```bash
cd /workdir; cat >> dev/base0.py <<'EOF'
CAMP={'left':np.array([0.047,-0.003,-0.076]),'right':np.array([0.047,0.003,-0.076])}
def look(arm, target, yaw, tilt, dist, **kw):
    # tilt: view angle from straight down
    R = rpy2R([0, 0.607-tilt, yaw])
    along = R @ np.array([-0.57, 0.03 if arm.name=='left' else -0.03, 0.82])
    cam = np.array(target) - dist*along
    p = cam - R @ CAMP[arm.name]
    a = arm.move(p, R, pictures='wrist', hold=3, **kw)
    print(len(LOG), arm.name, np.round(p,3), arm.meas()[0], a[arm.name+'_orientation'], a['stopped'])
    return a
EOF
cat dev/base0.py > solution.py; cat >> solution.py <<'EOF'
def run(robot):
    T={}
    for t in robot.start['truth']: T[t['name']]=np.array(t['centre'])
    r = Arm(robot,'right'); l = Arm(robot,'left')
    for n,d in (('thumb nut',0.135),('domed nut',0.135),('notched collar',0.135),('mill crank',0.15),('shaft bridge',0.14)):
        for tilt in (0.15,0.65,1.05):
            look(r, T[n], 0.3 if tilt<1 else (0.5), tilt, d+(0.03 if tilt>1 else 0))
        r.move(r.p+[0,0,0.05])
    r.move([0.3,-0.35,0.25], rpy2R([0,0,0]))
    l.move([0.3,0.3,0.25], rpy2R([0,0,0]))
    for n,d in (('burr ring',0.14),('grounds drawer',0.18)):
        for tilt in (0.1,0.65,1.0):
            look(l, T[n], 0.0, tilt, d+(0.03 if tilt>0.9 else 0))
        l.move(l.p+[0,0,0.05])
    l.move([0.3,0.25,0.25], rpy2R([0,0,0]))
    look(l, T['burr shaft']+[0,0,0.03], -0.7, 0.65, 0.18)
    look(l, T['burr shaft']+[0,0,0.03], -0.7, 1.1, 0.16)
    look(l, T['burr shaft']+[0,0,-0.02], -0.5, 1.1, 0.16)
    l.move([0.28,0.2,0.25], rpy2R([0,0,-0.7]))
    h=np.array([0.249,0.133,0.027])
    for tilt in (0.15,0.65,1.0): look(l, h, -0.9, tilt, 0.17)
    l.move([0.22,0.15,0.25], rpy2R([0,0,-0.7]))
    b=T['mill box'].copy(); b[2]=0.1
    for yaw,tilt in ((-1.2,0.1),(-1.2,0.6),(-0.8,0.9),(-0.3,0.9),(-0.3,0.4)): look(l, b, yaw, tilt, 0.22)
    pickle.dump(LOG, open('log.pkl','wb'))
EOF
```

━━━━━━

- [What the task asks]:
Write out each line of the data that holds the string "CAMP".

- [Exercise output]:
CAMP={'left':np.array([0.047,-0.003,-0.076]),'right':np.array([0.047,0.003,-0.076])}
    p = cam - R @ CAMP[arm.name]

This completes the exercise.